Les séismes qui ont eu lieu à proximité des villes de Gaziantep et d’Ekinözü
[1] sont à l’origine d’un désastre humain de rare ampleur. Tant la Turquie que la Syrie voisine déplorent des dizaines de milliers de morts – selon un décompte toujours provisoire à l’heure où ce texte est rédigé –, bien plus de blessés et une dévastation matérielle considérable. Certaines villes, comme Antakya ou Kahramanmaraş, ont été détruites à grande échelle. S’agissant de la Syrie, pays singulièrement ravagé par une décennie de bombardements gouvernementaux et russes, plus de cinq millions de personnes ont perdu leur logement à la suite de la succession des tremblements de terre
[2].
La catastrophe est arrivée au sein de l’une des zones géographiques les plus conflictuelles au monde. Loin d’autoriser la trêve, elle accentue les polarisations parmi les parties en présence. À son corps défendant, le drame agit ainsi comme un crible efficace pour donner à voir les enjeux collectifs qui trouvent leur foyer dans la région. Aussi un célèbre journal satirique français – connu pour sa position intransigeante à l’égard de l’islam et des musulmans – ne s’y est-il pas trompé en se
réjouissant de la survenue du tremblement de terre – laquelle supplée d’hypothétiques « chars ». Comme souvent s’agissant du Moyen-Orient, le
transfert agit à plein : on se gausse de la mort
là-bas de ceux que l’on désigne comme adversaires
ici. Quoique déplorable, la caricature demeure pourtant inoffensive. Il en est tout autrement de la campagne orchestrée par le régime de Bachar al-Assad
[3] à l’occasion du séisme. Sans surprise, l’État du Baath – soit le parti panarabe qui gouverne la Syrie depuis 1963 –prend appui sur la catastrophe pour réclamer la fin de sa mise au ban internationale, laquelle avait été décrétée à la suite de l’impitoyable répression qu’il a opposée au soulèvement populaire de 2011. L’argument parait simple : il s’agit ainsi d’alléger le fardeau des Syriens, en supprimant les verrous juridiques qui entravent la solidarité internationale à l’heure la plus tragique. Hormis la généreuse raison humanitaire, toute forme de politisation de l’évènement parait aussi malvenue qu’hors de propos.

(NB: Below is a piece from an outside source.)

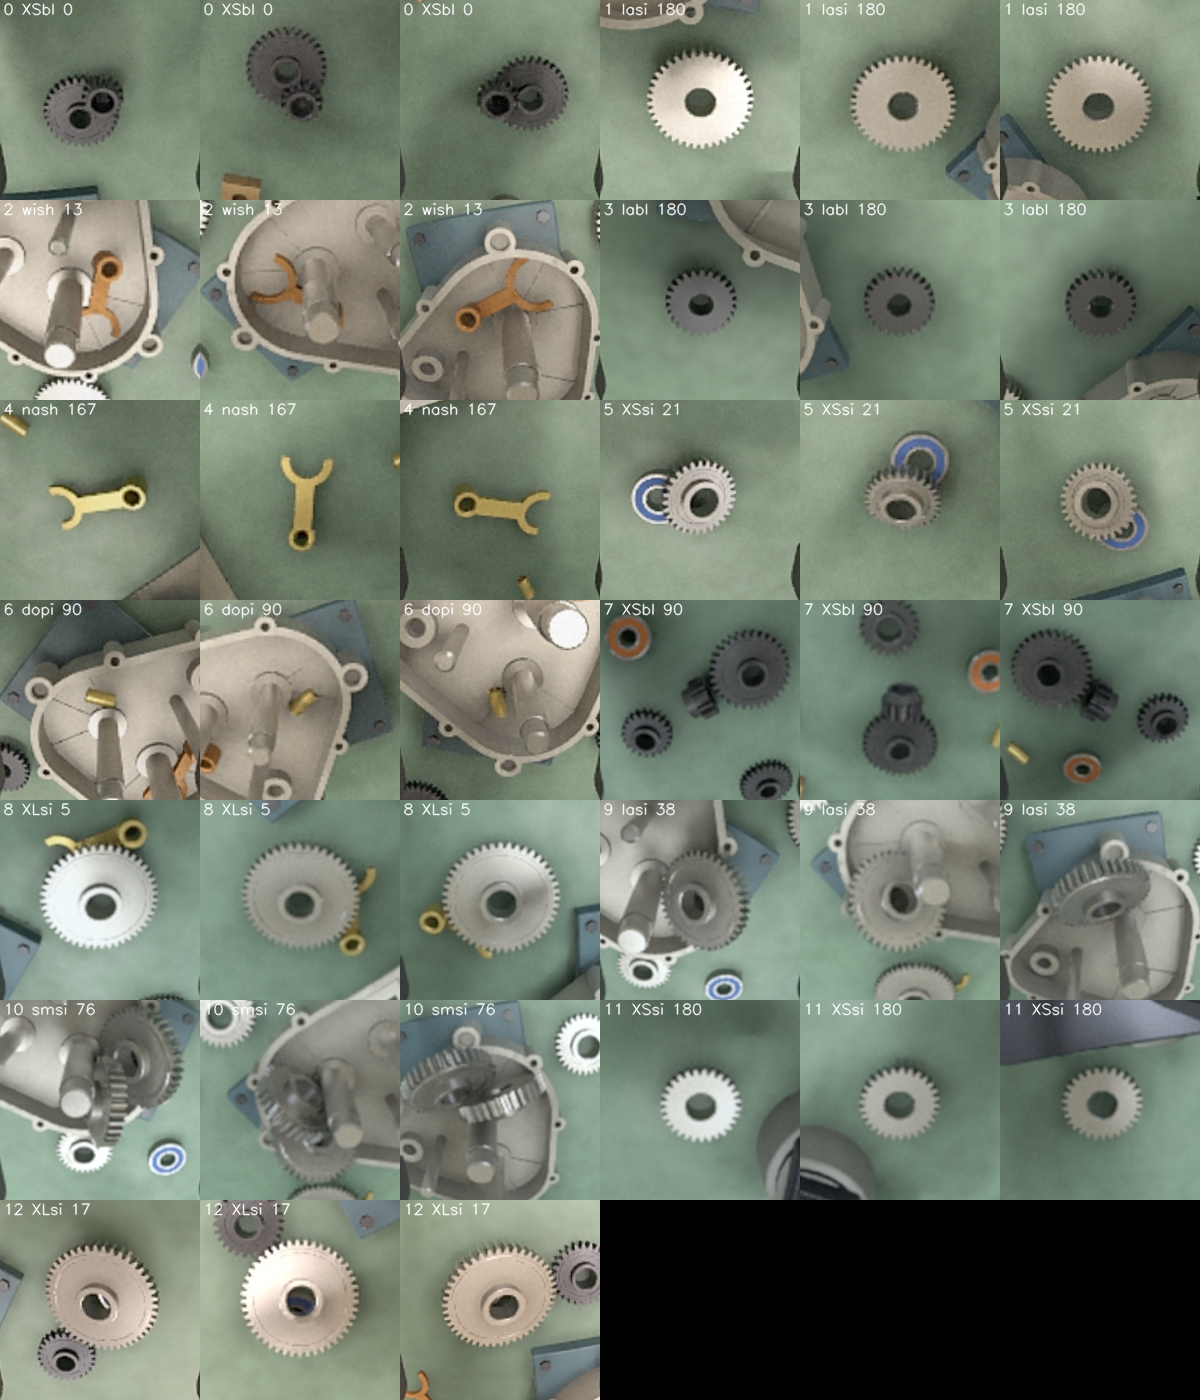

Le récit est efficace. Quelques jours après le séisme, il est repris à l’unisson par la gauche anti-impérialiste – par-delà la diversité de ses variantes nationales
[4] –, l’extrême-droite européenne
[5] – historiquement favorable à la dynastie Assad
[6] –, le mouvement décolonial
[7], les restes du nationalisme arabe
[8] et de nombreuses instances internationales. Comme depuis une décennie, la tragédie syrienne sert ainsi de terre de projection – le psychanalyste dirait de
sublimation – à des formes politiques issues de tout autres configurations socio-historiques .
Même répétée à l’infini, la mystification que tous font leur demeure cependant de part en part trompeuse. Euphémisé – « il faut lever les sanctions pour raison humanitaire » – ou explicite – « elles étaient dès le départ indues » –, le soutien à Bachar al-Assad s’exprimant à l’heure de la catastrophe repose ainsi sur la méconnaissance de la situation historique syrienne et une longue série de mensonges que ses affidés répandent dans le débat public en même temps que la politique de normalisation avec le régime du Baath à laquelle ils invitent. En miroir, la réalité des
zones libérées de son emprise – qui ont été durement touchées par le séisme – sont complètement privées d’aide internationale et ignorées des relais du régime syrien, ce qui finit ainsi de convaincre que l’enjeu de la fin des sanctions pour ceux qui la défendent sitôt la survenue du séisme n’est guère d’essence humanitaire.
Aussi est-il nécessaire de défaire le fil logique qui parait mener de la catastrophe à la revendication au retour du régime de Bachar al-Assad parmi le concert des nations
respectables[9]. Simultanément, il s’agit d’interroger les possibilités de l’aide humanitaire à l’heure du séisme – lesquelles ne peuvent être déliées de la trame authentiquement politique que celui-ci redouble.